Did you get any help for the muscle spasms?

Not when I was under observation, no. They can’t give you, me anything. But when, as soon as I got out of, observation, yeah, they gave me some drugs that helped my, the right hand side of my body to stop spasming.

Do you remember what you were on?

I know what I’m on now. I still take it but I don’t know because, I mean, the medication is handed out in, hospitals and rehabilitation units to you in a little pot and you don’t know what it is and you take it and obediently swallow it, so, I, I know that I was given medication ongoing for muscle spasm in my, arm or leg. Yeah. Muscle spasm is, is a nuisance, to be quite honest. Yeah. And I still suffer from it.
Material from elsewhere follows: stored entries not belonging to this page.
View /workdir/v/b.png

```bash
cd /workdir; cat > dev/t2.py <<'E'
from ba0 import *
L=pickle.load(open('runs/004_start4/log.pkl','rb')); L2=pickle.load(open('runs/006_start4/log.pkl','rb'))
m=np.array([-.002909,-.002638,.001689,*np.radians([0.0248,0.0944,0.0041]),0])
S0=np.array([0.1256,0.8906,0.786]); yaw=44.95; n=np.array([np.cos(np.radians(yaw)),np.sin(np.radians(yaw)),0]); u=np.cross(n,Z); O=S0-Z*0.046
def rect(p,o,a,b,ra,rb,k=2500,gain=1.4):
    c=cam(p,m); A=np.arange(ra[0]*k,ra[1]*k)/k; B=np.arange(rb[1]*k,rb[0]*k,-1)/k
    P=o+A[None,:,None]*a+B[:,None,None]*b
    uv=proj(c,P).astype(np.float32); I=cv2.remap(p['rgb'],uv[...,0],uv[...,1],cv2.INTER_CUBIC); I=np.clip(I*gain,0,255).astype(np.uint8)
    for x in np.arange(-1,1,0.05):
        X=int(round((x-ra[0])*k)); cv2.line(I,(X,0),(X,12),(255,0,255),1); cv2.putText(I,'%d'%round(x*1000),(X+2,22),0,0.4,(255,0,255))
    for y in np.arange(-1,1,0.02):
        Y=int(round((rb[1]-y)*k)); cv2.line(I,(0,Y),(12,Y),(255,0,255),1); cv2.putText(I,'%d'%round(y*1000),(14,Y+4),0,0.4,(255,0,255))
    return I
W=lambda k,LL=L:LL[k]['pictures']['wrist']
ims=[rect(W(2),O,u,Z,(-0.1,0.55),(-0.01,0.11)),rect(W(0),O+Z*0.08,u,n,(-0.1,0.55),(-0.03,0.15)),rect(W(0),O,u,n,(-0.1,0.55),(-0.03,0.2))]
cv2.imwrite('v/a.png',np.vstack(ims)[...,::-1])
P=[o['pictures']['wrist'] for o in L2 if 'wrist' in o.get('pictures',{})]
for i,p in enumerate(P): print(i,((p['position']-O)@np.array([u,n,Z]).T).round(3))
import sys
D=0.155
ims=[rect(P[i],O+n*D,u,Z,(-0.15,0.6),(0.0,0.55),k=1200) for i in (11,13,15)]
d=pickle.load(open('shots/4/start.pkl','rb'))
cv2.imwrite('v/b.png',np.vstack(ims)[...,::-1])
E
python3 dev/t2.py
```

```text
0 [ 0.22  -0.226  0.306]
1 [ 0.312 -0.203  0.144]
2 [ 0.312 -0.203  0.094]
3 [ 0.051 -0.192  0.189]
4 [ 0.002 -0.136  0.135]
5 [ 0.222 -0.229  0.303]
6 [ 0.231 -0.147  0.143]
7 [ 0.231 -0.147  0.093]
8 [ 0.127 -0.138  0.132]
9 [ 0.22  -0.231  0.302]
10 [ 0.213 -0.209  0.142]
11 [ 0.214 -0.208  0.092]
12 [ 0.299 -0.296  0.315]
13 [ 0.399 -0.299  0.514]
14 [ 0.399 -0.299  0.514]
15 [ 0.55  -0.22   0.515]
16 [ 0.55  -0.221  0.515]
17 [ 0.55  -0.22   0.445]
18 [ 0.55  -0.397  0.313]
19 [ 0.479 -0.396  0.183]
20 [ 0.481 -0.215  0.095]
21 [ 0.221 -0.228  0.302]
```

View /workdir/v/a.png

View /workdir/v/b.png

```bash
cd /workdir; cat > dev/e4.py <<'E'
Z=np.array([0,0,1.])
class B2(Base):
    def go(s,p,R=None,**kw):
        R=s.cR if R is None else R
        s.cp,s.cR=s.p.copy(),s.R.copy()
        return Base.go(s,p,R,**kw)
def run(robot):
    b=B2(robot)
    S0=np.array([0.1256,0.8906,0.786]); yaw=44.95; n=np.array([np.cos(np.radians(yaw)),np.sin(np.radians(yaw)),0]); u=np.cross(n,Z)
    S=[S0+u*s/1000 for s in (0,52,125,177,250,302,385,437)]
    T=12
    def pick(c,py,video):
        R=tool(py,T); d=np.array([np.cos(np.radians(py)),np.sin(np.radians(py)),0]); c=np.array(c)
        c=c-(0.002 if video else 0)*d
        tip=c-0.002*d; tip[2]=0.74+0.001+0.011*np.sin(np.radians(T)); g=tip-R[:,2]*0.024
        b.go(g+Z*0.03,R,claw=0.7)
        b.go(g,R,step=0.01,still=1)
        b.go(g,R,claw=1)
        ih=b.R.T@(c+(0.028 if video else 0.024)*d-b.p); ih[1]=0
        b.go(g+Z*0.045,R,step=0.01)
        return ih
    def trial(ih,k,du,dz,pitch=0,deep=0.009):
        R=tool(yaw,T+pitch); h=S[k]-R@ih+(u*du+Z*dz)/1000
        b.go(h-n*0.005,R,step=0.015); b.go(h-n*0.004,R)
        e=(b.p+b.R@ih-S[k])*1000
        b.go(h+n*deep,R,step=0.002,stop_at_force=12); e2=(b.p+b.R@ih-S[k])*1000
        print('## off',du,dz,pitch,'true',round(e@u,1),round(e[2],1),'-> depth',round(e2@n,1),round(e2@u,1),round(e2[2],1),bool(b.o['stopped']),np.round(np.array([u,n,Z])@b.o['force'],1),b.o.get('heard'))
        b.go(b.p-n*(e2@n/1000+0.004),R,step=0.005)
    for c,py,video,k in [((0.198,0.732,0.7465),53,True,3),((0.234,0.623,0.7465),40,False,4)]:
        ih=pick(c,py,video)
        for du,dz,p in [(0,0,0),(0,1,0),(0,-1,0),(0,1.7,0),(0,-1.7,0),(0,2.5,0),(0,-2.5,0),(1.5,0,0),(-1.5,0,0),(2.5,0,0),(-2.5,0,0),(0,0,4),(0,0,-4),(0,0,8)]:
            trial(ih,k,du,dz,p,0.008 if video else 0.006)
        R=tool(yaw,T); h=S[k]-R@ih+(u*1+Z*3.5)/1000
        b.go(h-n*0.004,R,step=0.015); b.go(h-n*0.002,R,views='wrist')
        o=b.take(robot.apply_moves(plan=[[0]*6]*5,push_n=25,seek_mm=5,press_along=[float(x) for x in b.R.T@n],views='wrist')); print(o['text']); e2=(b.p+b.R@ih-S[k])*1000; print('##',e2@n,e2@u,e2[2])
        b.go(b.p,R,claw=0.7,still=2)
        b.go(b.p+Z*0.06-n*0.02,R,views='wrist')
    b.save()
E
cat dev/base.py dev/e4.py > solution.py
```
So what do you take now for it?

I take a drug called baclofen now, which I’ve been taken for quite a long time, which I find does help. Yeah. Because it drives you insane, a muscle spasm. It’s always at the end of the day, at night, when you’re really wanting to relax and your leg suddenly decides it doesn’t want to, and you want to tear your skin off because it’s actually inside and you want to itch everything there is inside your leg. It’s, a most irritating experience.

Being tired?

Yeah. It was a bit like having the inside of my head lined with cotton wool, for the first couple of years so I was in a kind of vague fog and tired. I used to, used to need about 12 hour sleep. I mean, I was seriously, tired. Tired out. The whole thing was tiring. I think my body was shocked, and, I think for a lot of stroke survivors, I’m not sure, but I think they can stay like that. But I do remember an appointment with the, my neurologist where I went to see him where something had happened where the fog had gone and he looked at me in absolute amazement. [Aeroplane overhead] He could not believe his eyes. He said, ‘I can’t believe my eyes’, he said, ‘I never expected to see you come out’ because he said almost, so many people don’t. He said, ‘I’m absolutely amazed because you’ve, you know, I don’t know what the neurological description for it is but basically you’ve come through the neurological fog of a stroke, which lots of people don’t do.